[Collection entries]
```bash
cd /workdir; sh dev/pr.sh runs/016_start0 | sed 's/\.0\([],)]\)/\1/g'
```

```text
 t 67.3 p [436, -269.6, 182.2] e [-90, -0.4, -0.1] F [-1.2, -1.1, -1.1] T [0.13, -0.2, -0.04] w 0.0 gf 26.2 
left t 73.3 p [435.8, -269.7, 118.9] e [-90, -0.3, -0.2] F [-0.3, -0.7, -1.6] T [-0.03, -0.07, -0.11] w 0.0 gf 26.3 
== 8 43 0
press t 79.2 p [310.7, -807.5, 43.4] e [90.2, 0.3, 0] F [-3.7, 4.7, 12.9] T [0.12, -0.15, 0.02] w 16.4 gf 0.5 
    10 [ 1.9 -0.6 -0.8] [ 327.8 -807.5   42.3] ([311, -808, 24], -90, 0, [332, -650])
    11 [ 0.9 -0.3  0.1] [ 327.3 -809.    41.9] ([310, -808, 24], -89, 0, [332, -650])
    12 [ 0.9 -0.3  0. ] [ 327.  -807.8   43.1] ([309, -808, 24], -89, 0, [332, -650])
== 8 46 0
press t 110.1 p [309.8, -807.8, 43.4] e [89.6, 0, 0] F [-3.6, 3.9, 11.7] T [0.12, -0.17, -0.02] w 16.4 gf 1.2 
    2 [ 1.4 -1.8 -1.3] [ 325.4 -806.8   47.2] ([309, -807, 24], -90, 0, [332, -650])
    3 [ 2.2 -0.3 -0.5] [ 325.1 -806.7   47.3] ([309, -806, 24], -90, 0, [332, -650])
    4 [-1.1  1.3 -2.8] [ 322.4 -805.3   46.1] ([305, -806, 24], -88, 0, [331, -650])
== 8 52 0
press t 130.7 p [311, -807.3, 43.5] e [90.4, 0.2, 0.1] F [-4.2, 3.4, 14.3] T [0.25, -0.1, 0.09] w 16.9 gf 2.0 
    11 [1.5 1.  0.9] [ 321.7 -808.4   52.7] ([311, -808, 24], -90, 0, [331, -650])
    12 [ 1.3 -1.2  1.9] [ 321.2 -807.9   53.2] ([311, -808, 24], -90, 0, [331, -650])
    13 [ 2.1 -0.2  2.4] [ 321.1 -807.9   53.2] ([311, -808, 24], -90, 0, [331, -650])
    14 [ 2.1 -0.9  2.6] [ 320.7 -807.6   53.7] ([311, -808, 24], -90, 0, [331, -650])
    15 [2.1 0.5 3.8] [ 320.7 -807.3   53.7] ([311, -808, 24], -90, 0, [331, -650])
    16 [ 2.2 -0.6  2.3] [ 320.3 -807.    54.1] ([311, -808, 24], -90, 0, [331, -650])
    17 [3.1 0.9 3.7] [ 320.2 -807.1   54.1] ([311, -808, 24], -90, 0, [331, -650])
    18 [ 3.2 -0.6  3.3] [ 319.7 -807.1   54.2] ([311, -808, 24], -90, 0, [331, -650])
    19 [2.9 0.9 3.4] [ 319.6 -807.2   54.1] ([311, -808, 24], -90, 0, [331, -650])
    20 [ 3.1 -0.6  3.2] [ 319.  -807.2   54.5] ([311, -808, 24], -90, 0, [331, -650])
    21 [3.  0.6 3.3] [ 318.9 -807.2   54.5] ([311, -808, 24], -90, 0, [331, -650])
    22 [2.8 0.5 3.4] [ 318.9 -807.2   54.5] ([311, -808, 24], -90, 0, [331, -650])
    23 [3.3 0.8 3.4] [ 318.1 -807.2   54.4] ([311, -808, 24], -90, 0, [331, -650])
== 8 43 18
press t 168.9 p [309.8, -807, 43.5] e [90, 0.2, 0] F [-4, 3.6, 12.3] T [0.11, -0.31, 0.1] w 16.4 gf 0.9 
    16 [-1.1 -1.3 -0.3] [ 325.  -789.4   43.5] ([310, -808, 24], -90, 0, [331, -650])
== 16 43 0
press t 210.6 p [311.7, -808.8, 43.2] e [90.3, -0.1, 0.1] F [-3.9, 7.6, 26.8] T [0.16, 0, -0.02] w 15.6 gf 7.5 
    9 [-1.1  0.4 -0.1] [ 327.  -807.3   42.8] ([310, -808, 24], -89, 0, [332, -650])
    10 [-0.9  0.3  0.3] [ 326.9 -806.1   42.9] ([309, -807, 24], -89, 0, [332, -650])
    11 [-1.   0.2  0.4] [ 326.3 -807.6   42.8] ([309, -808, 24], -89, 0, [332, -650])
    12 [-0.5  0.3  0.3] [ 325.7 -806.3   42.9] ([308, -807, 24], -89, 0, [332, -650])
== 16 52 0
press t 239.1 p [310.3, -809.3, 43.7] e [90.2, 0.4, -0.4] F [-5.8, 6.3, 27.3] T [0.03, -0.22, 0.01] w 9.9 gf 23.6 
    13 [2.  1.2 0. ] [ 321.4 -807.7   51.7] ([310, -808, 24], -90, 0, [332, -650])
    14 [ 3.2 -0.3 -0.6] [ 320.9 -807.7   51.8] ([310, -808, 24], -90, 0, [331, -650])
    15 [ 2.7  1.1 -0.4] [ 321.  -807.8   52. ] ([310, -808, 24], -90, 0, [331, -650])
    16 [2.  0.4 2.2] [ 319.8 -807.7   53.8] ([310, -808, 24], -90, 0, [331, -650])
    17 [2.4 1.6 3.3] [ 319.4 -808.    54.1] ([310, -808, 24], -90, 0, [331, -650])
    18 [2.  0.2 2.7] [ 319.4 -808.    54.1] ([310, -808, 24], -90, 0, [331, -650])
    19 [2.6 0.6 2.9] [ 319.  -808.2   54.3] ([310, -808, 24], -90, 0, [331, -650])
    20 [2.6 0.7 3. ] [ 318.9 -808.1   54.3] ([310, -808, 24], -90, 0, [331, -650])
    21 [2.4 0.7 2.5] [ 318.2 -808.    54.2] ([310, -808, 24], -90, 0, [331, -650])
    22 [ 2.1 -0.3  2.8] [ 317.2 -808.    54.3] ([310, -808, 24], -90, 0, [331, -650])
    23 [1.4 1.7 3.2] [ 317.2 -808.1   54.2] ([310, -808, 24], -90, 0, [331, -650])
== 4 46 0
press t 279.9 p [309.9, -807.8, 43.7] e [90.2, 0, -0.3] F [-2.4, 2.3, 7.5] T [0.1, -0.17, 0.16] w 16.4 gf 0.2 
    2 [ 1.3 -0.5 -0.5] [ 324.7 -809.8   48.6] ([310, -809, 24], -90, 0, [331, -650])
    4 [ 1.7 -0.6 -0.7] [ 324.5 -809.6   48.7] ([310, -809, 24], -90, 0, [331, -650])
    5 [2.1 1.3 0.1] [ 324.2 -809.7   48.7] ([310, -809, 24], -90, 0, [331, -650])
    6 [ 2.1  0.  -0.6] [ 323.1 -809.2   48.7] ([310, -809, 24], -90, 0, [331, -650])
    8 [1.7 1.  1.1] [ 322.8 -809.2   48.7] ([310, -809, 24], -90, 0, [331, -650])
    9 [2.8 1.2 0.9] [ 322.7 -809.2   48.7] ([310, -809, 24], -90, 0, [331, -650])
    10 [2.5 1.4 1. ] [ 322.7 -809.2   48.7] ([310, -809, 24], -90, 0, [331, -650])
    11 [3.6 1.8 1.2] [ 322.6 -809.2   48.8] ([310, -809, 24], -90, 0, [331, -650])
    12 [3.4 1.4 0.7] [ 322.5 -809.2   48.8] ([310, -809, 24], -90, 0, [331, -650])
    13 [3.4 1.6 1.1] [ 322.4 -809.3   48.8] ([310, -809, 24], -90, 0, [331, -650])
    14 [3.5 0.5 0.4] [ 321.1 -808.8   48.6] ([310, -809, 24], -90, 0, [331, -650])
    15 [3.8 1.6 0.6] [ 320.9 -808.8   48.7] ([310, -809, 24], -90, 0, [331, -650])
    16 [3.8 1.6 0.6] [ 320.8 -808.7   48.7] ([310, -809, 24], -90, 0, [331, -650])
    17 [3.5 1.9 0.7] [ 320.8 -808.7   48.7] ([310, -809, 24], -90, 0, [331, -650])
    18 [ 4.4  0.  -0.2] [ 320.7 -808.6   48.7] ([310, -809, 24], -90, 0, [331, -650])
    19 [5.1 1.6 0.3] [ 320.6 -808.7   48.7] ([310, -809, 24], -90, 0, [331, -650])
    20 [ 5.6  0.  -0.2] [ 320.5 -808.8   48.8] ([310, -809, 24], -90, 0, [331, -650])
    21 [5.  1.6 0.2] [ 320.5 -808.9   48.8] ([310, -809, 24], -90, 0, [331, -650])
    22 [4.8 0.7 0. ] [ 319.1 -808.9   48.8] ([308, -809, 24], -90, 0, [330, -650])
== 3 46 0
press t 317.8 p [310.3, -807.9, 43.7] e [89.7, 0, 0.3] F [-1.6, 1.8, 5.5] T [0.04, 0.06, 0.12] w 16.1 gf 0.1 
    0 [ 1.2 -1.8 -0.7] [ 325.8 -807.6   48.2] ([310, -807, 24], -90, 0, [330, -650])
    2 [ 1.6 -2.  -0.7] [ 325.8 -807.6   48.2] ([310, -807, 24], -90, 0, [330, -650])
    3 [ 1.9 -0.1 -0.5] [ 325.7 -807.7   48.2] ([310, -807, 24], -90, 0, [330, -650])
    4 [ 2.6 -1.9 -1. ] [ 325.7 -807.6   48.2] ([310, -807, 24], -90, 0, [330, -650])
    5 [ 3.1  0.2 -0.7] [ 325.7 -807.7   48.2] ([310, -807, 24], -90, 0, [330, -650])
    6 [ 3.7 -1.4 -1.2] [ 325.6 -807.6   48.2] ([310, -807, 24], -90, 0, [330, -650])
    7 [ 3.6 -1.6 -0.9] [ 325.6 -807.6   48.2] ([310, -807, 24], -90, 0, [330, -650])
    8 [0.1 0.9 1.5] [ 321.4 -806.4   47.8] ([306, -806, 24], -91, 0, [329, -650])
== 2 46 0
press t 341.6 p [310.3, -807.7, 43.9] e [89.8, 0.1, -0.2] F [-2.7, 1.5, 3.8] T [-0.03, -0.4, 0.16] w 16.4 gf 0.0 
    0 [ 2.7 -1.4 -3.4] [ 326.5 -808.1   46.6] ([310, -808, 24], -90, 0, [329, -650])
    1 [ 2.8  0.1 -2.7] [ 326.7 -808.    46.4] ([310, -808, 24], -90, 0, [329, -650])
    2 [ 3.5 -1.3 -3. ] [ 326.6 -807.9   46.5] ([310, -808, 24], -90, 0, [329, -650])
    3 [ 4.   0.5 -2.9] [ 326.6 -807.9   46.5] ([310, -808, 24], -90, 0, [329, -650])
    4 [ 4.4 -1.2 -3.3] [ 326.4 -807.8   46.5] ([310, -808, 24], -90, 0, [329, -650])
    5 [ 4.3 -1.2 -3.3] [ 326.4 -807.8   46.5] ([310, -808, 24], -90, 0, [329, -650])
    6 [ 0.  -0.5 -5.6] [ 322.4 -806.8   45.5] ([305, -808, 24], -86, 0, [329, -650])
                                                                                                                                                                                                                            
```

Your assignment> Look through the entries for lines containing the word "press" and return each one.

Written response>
press t 79.2 p [310.7, -807.5, 43.4] e [90.2, 0.3, 0] F [-3.7, 4.7, 12.9] T [0.12, -0.15, 0.02] w 16.4 gf 0.5 
press t 110.1 p [309.8, -807.8, 43.4] e [89.6, 0, 0] F [-3.6, 3.9, 11.7] T [0.12, -0.17, -0.02] w 16.4 gf 1.2 
press t 130.7 p [311, -807.3, 43.5] e [90.4, 0.2, 0.1] F [-4.2, 3.4, 14.3] T [0.25, -0.1, 0.09] w 16.9 gf 2.0 
press t 168.9 p [309.8, -807, 43.5] e [90, 0.2, 0] F [-4, 3.6, 12.3] T [0.11, -0.31, 0.1] w 16.4 gf 0.9 
press t 210.6 p [311.7, -808.8, 43.2] e [90.3, -0.1, 0.1] F [-3.9, 7.6, 26.8] T [0.16, 0, -0.02] w 15.6 gf 7.5 
press t 239.1 p [310.3, -809.3, 43.7] e [90.2, 0.4, -0.4] F [-5.8, 6.3, 27.3] T [0.03, -0.22, 0.01] w 9.9 gf 23.6 
press t 279.9 p [309.9, -807.8, 43.7] e [90.2, 0, -0.3] F [-2.4, 2.3, 7.5] T [0.1, -0.17, 0.16] w 16.4 gf 0.2 
press t 317.8 p [310.3, -807.9, 43.7] e [89.7, 0, 0.3] F [-1.6, 1.8, 5.5] T [0.04, 0.06, 0.12] w 16.1 gf 0.1 
press t 341.6 p [310.3, -807.7, 43.9] e [89.8, 0.1, -0.2] F [-2.7, 1.5, 3.8] T [-0.03, -0.4, 0.16] w 16.4 gf 0.0 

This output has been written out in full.